Nach einem letzten Kuss winde ich mich deshalb aus Jonas’ Umarmung und eile durch Nacht und Wind, um nach Hause zu gelangen. Erst als ich schon auf dem Bahnsteig stehe, meldet sich mein nutzloses Reptilienhirn, das selbst Gutes nach seiner potenziellen Gefahr abklopfen muss. Wenn Jonas behauptet, er habe nichts gegen Kinder – was meint er dann eigentlich damit? Meint er, dass er sich eine Beziehung mit der Mutter eines Kindes vorstellen kann? Oder dass er sich gelegentlichen Sex mit einer Mutter vorstellen kann, solange sie bloß das Balg von ihm fernhält?
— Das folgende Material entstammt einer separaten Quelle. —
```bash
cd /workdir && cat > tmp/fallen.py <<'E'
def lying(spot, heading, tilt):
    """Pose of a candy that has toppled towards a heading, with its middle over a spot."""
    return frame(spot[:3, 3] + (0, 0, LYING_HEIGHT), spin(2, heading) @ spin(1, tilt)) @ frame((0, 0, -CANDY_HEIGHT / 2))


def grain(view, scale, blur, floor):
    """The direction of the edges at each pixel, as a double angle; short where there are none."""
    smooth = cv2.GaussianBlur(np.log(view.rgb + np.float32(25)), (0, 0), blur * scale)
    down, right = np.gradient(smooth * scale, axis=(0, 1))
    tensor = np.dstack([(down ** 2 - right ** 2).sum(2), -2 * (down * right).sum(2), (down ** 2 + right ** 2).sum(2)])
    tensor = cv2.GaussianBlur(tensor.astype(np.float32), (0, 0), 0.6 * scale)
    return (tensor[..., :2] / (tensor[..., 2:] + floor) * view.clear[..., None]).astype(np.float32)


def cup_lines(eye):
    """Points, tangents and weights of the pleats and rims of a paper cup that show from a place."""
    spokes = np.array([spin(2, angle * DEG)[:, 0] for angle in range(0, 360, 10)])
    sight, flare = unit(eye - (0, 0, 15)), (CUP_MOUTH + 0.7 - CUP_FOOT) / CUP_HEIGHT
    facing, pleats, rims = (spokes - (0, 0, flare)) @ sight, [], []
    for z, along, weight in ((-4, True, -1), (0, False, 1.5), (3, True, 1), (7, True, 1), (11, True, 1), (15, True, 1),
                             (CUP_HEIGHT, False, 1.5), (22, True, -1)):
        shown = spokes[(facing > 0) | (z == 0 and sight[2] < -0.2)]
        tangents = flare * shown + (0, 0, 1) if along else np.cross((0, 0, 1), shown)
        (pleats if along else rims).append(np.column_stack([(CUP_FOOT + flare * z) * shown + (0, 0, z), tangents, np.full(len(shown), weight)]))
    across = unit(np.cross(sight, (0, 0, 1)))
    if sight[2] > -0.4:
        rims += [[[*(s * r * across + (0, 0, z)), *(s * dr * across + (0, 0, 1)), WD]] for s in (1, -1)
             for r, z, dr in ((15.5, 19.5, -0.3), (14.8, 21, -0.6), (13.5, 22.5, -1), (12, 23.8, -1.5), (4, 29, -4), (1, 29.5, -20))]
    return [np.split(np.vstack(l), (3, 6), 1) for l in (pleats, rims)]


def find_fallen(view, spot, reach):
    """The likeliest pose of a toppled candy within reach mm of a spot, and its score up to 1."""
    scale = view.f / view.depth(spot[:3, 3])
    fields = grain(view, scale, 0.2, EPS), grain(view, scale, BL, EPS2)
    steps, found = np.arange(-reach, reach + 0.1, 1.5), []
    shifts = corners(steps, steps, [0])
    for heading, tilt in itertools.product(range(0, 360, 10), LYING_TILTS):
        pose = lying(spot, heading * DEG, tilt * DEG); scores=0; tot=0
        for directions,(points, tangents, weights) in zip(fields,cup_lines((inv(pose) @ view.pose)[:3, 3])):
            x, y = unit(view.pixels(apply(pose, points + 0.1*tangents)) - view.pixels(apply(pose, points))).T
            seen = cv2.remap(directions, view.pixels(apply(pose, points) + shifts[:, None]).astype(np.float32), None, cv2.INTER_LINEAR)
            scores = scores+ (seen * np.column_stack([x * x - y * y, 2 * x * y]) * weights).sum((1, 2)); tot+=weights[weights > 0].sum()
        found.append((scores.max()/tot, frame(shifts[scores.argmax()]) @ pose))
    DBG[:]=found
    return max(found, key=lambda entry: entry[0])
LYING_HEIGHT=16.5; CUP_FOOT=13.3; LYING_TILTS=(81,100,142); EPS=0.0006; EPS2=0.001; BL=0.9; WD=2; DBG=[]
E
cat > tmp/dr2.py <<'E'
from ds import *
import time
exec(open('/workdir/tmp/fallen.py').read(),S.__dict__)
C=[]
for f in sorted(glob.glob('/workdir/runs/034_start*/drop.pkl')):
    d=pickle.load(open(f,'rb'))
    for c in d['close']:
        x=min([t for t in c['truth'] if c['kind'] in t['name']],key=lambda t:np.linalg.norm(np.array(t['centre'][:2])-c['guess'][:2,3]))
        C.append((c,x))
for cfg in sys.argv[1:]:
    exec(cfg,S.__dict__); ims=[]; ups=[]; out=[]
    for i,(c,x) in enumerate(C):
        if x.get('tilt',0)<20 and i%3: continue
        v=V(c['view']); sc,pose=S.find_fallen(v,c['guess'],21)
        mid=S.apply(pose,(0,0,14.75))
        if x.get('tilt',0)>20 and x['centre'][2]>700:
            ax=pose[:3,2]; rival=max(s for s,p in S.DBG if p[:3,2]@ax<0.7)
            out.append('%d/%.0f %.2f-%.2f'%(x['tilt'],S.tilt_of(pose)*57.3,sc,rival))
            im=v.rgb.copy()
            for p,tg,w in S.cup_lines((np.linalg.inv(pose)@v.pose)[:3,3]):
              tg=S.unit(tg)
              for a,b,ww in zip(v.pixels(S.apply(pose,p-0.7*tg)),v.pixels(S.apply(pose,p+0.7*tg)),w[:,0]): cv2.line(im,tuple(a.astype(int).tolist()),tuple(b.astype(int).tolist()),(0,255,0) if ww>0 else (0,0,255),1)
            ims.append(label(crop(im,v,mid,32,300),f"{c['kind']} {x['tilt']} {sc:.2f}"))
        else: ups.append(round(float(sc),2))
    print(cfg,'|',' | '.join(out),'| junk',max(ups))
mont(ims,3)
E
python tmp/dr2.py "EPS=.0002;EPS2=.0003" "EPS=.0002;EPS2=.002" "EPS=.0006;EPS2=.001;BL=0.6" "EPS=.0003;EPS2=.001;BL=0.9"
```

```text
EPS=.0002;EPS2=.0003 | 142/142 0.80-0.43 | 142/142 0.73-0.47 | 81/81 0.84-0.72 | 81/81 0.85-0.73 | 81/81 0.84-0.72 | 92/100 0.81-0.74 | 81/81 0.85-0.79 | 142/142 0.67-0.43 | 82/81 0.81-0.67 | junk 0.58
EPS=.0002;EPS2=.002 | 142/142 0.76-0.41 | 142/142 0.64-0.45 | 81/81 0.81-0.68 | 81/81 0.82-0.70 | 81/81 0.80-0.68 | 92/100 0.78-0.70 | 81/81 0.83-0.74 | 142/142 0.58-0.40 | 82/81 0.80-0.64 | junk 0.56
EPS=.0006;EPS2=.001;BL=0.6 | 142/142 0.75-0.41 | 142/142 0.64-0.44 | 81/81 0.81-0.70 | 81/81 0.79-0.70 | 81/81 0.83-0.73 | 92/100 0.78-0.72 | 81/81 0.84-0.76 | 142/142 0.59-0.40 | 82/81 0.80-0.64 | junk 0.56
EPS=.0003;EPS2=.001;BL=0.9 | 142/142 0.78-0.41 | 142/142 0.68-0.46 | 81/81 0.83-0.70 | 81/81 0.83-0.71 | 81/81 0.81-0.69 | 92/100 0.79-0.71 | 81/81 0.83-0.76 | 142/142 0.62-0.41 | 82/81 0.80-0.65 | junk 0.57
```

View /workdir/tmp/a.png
Leider fällt mir an dieser Stelle sofort wieder ein, dass es überhaupt keine Rolle spielt, was er denkt. Wir werden niemals ein Paar, weil ich demnächst von einem anderen schwanger sein werde, und zwar von dem Ehemann meines Bruders. Und so cool ist nicht mal Jonas, dass er das wegstecken könnte. Also lautet die entscheidende Frage nicht, was Jonas von mir will, sondern: Will ich das nehmen, was ich bekommen kann – den gelegentlichen Sex, der dem Kuss nach zu urteilen eine echte Bereicherung wäre –, oder sollte ich alles daransetzen, weitere Treffen mit Jonas zu vermeiden? Denn leider würden ja bei jeder körperlichen Begegnung doch nur diese blöden Bindungshormone ausgeschüttet, die einem weismachen, man läge in den Armen seiner großen Liebe, obwohl es sich nur um den Drang nach genetischem Fortbestand handelt, der unsere Spezies immer wieder auf solche Irrwege schickt.